Ottawa’s track record over the last two decades is mixed when it comes to low-income Canadians. On the plus side, it increased the Guaranteed Income Supplement for poor seniors in 2005 – the first real increase since 1984 – and again in 2011. In 2007 it introduced a promising new program for the working poor, the Working Income Tax Benefit. Low-income Canadians also have benefitted from improvements to broadly-based programs, such as securing the financial sustainability of the Canada and Quebec Pension Plans, the creation of the Universal Child Care Benefit (albeit a flawed scheme, as noted later) and substantial multi-year boosts to the Canada Child Tax Benefit.
On the other hand, the continual tightening of Employment Insurance in terms of both eligibility and benefits has barred about half of this country’s jobless – including most of the unemployed with low and modest earnings – from this key income security program. Improvements to tax benefits for persons with disabilities and their caregivers are welcome, but they exclude those who pay little or no income tax and therefore do not qualify for non-refundable tax credits or receive just a pittance. Welfare – whose payments have generally remained substantially below the poverty line for many years – remains a tangled safety net that does more harm than good for many recipients.

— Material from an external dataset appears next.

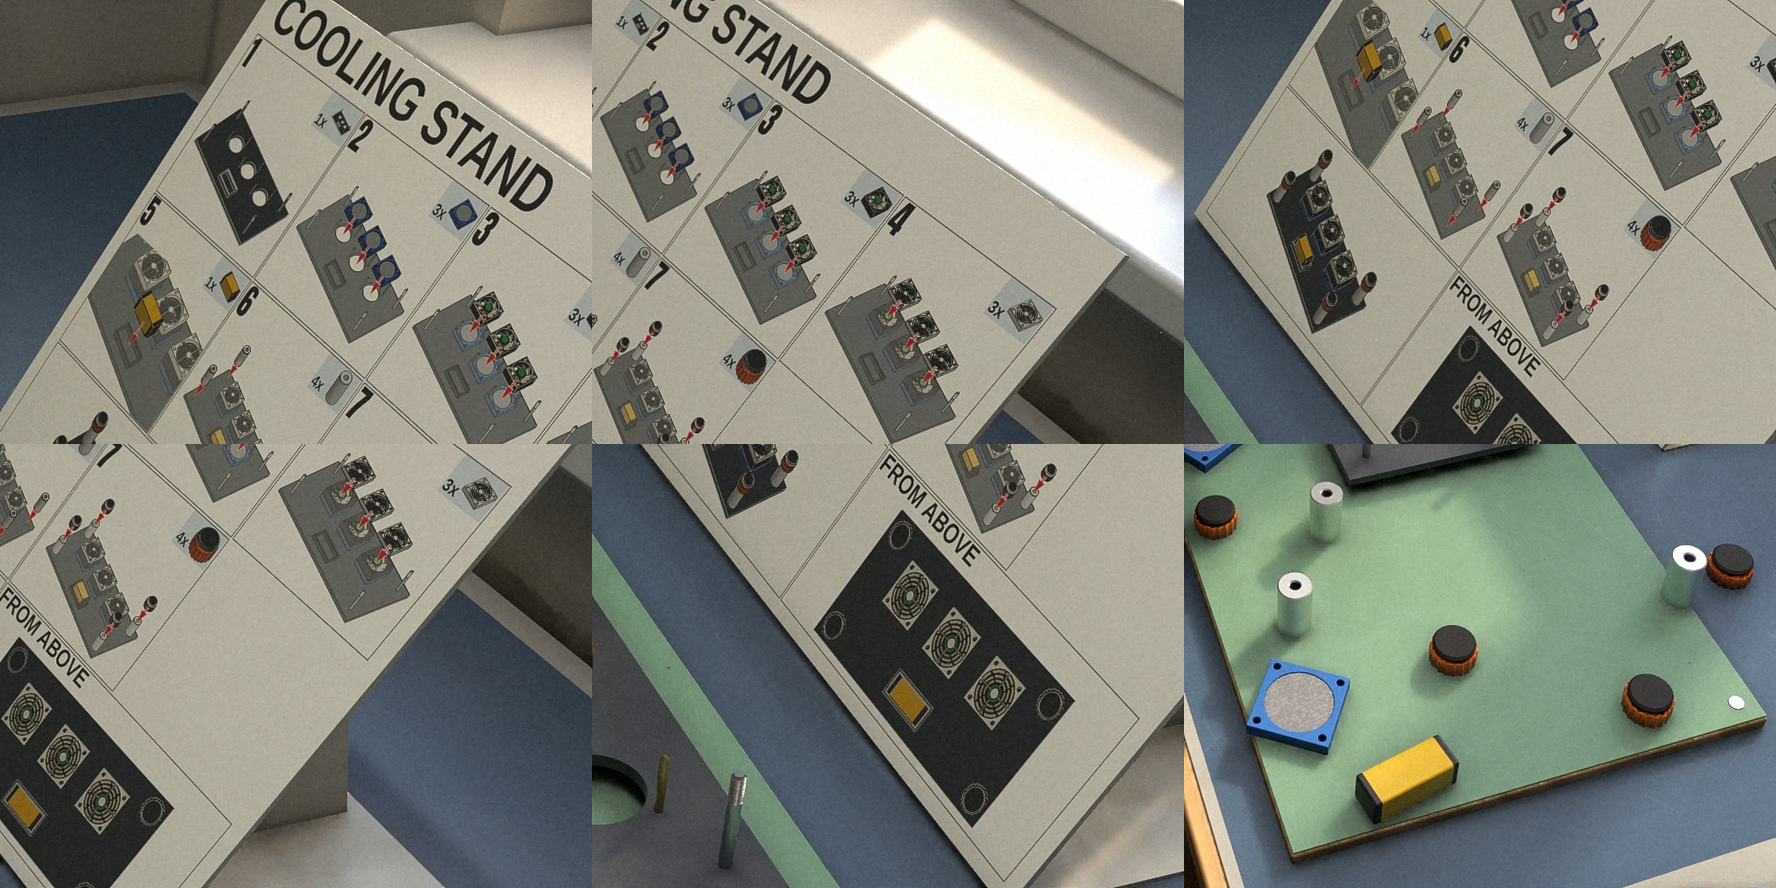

The story of federal family policy shows how vulnerable hard-won and long-sought reforms that help the poor can be. The Conservative government’s first Budget in 2006 abandoned the previous government’s plan to provide increased federal investments in provincial/territorial early learning and child care systems. Instead, it brought in the Universal Child Care Benefit, arguing that what families really need is money to buy their own child care.
The 2007 Budget made matters worse by resurrecting the non-refundable child tax credit, a program that – incredibly – excludes low-income families and provides a tax saving to all other families, including the wealthy. The Universal Child Care Benefit goes to all families with children, rich and poor alike.
Ironically, Ottawa sealed the deal with a classic stealthy move – it has not indexed the Universal Child Care Benefit’s $1,200 a year, which is today worth only $1,080 in 2006 dollars.
Ottawa should axe these two flawed programs and instead improve the progressive Canada Child Tax Benefit.
The latest harm-the-poor bombshell came in the 2012 Budget’s announcement that the age of eligibility for Old Age Security (both OAS and the Guarantee Income Supplement) will be gradually increased from 65 to 67 over six years, starting in April 2023 and reaching 67 in January 2029.
Raising the age of eligibility for Old Age Security is a regressive move that will hit low-income seniors hardest: They most rely on the old age pension for their income and will suffer most as the program is effectively cut by decreasing the number of years that seniors can receive benefits. This move will reduce income overall for low-income Canadians aged 65 and 66 and, as a result, raise their poverty rate.
Poor Canadians typically work in non-standard jobs that are low paid, unstable, often part time, tedious or downright dangerous. When they reach 65, they see a significant improvement in their standard of living as they move from the low-wage workforce to Old Age Security. That no longer will be the case for those low-income seniors aged 65 or 66, who have to wait two more years before they can look forward to receiving benefits.
Not all working poor seniors age 65 or 66 will be able to keep on working, especially those who are in poor health. They will have to resort to welfare or support from family members once Old Age Security begins at 67. Social assistance recipients will also lose, since they do considerably better now on Old Age Security than welfare.
There is no way the government will budge on its planned age hike for Old Age Security, so Caledon has proposed a fix: provide an income-tested benefit for low-income seniors ages 65 and 66, to shield them from the age raise.